Lighter Eggplant Parmesan
serves 4 prep time: 20 minutes total time: 45 minutes
WHY IT’S LIGHT This Italian restaurant standby turns virtuous with baked (instead of fried) eggplant and a healthier béchamel made from skim milk, which is then combined with some marinara sauce. Using less cheese also helps; here, the two cheeses are sprinkled only on top, rather than in each layer.
1 large Italian eggplant (2 pounds), sliced ½ inch thick crosswise 1 tablespoon olive oil Coarse salt and ground pepper 1 cup skim milk 3 tablespoons all-purpose flour 2 garlic cloves, minced 1 cup homemade or store-bought marinara sauce ½ cup grated part-skim mozzarella cheese 1/3 cup grated Parmesan cheese
1. Preheat oven to 450°F, with racks in upper and lower thirds. Arrange eggplant in a single layer on two rimmed baking sheets. Brush eggplant on both sides with oil, and season with salt and pepper. Bake until golden brown and very tender, 20 to 25 minutes, turning slices and rotating sheets from top to bottom and front to back half-way through.
2. Meanwhile, in a medium saucepan, whisk together ¼ cup milk, the flour, and garlic. Gradually whisk in remaining ¾ cup milk and ½ cup marinara sauce. Bring to a boil; reduce to a simmer, and cook until sauce has thickened, 2 to 3 minutes.
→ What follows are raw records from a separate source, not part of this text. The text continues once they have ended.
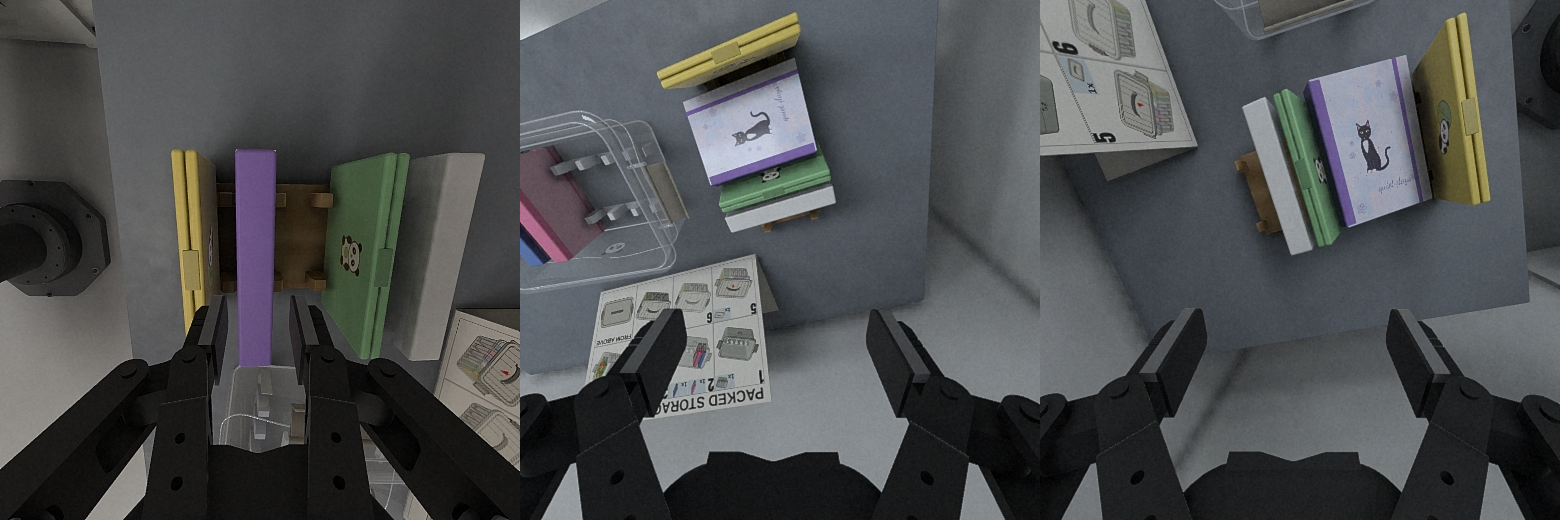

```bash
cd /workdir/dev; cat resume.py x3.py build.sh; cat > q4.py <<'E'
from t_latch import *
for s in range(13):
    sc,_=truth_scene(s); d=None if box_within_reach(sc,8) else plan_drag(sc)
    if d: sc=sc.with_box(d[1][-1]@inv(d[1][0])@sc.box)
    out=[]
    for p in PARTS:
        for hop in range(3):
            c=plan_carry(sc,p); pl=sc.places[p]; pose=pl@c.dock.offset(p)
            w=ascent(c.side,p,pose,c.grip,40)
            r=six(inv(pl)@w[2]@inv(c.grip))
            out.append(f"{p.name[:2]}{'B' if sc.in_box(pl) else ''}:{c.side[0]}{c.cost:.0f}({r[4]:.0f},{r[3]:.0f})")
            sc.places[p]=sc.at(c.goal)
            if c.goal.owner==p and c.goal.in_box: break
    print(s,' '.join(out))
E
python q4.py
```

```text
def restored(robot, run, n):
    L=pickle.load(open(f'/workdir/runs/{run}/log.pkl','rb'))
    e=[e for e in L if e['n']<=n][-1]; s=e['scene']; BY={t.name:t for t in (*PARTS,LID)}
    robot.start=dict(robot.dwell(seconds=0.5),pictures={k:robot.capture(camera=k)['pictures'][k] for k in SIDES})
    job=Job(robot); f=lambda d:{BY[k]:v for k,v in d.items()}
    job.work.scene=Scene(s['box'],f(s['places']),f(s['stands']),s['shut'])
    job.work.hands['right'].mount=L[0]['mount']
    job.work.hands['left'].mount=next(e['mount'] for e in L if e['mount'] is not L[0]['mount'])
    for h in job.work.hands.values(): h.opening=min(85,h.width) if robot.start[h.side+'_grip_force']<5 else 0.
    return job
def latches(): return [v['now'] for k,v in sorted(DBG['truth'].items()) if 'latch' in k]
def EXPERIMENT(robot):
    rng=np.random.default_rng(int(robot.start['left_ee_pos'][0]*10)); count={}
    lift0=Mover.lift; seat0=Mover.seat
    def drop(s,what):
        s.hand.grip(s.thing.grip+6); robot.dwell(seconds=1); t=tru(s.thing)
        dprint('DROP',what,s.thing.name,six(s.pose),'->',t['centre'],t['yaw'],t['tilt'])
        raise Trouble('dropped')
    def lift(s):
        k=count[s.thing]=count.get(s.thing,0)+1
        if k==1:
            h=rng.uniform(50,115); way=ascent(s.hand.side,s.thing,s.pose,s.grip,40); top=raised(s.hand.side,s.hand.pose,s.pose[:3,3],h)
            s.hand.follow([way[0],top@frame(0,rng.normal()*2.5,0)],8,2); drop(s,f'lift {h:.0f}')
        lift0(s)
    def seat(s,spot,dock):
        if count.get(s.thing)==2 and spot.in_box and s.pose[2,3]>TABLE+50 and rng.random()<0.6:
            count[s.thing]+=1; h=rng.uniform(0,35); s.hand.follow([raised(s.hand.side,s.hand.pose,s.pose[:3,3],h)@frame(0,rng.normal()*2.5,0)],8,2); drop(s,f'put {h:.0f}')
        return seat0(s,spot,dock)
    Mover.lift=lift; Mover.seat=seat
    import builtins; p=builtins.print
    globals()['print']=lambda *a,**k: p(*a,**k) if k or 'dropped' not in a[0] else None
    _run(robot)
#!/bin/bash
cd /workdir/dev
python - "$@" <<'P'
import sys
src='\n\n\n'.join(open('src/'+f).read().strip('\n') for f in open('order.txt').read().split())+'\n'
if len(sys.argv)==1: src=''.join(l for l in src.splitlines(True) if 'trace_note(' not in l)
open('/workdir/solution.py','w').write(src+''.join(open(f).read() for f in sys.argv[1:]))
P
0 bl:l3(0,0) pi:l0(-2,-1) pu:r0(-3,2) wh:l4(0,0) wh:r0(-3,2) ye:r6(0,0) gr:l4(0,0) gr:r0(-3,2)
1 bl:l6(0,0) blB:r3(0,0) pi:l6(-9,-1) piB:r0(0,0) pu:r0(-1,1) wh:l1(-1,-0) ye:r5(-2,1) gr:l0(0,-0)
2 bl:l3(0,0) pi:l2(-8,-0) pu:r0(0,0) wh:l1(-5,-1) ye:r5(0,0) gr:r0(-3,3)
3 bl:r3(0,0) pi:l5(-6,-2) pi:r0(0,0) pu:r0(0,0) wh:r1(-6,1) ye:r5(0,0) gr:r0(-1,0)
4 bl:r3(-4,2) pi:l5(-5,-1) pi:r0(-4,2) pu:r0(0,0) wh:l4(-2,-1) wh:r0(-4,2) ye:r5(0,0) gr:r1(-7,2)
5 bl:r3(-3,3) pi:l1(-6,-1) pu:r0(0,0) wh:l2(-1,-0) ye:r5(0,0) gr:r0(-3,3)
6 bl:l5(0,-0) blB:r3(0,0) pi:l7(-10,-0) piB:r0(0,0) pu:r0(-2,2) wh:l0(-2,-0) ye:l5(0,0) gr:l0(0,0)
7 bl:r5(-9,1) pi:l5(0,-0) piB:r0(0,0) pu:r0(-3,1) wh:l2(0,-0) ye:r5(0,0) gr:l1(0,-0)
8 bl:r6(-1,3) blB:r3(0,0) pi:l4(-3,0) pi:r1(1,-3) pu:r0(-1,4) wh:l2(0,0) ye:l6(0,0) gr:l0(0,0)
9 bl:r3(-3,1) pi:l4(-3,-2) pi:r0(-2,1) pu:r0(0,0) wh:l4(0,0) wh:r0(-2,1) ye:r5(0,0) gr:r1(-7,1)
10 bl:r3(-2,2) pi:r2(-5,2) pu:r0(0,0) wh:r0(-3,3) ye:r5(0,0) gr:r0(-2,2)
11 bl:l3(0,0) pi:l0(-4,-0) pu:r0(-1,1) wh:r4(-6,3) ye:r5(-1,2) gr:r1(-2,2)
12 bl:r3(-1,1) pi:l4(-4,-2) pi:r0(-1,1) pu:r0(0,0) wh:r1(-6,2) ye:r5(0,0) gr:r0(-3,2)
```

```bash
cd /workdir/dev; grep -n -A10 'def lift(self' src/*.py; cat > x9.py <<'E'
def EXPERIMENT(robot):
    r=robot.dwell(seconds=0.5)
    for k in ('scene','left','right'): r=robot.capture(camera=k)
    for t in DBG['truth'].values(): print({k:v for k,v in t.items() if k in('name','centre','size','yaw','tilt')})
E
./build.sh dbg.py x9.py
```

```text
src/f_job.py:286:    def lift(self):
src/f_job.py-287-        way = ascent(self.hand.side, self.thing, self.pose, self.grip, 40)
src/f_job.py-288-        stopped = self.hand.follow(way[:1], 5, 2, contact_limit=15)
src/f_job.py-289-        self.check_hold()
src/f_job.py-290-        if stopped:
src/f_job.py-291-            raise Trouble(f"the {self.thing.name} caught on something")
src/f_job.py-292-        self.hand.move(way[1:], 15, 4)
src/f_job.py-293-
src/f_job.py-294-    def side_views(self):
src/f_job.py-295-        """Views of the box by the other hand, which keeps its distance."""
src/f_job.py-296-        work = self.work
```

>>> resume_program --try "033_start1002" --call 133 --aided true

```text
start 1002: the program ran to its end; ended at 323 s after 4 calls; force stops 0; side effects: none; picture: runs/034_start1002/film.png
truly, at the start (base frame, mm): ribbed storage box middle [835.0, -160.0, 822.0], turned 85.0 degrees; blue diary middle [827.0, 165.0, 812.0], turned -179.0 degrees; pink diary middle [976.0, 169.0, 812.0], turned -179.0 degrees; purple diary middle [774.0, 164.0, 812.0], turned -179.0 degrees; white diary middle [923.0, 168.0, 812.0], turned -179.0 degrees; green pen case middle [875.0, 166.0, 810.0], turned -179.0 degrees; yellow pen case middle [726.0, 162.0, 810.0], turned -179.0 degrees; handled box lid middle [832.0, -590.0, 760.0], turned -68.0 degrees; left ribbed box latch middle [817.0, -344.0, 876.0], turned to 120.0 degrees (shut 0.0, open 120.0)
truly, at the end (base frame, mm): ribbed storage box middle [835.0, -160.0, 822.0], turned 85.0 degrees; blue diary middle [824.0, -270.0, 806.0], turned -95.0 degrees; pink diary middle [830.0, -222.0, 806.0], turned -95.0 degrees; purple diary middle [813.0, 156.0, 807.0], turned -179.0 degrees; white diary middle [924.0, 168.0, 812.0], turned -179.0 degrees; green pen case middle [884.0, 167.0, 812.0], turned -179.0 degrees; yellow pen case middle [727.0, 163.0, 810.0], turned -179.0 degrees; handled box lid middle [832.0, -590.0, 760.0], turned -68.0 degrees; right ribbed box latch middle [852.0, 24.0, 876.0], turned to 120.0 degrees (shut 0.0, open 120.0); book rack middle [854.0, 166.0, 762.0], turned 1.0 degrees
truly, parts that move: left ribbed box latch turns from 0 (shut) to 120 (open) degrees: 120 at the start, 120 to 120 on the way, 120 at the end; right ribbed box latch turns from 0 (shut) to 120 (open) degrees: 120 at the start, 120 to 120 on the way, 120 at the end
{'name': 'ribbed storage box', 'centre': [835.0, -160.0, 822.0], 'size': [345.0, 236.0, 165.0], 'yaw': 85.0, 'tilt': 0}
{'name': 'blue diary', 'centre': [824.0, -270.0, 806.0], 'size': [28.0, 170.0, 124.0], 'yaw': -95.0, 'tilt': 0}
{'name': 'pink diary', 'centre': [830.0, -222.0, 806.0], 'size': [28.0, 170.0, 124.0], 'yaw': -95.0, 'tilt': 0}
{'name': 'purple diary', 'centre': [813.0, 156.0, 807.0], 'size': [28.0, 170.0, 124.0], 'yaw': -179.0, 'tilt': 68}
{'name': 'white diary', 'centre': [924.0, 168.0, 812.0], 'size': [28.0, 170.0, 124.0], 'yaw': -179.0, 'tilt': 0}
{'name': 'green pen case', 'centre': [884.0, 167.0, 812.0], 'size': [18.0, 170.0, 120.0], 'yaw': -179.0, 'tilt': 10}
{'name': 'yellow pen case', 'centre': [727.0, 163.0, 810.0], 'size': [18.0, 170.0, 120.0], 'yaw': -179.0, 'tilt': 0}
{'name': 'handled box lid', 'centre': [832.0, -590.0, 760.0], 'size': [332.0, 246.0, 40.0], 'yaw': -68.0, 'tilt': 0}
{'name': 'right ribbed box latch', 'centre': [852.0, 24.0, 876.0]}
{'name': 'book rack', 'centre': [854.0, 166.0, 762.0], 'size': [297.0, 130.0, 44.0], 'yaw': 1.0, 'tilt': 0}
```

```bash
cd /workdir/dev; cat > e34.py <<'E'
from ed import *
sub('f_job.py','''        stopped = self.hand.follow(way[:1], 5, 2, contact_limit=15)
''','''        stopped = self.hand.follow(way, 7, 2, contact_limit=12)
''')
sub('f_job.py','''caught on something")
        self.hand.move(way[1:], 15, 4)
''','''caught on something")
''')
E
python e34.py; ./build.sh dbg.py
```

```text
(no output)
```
3. Spread ¼ cup marinara sauce in the bottom of a shallow 2-quart baking dish. Alternate layers of baked eggplant with milk sauce. Dollop with remaining ¼ cup marinara sauce. Top evenly with mozzarella and Parmesan. Bake on upper rack until cheese is browned and sauce is bubbling, 10 to 15 minutes. Serve immediately.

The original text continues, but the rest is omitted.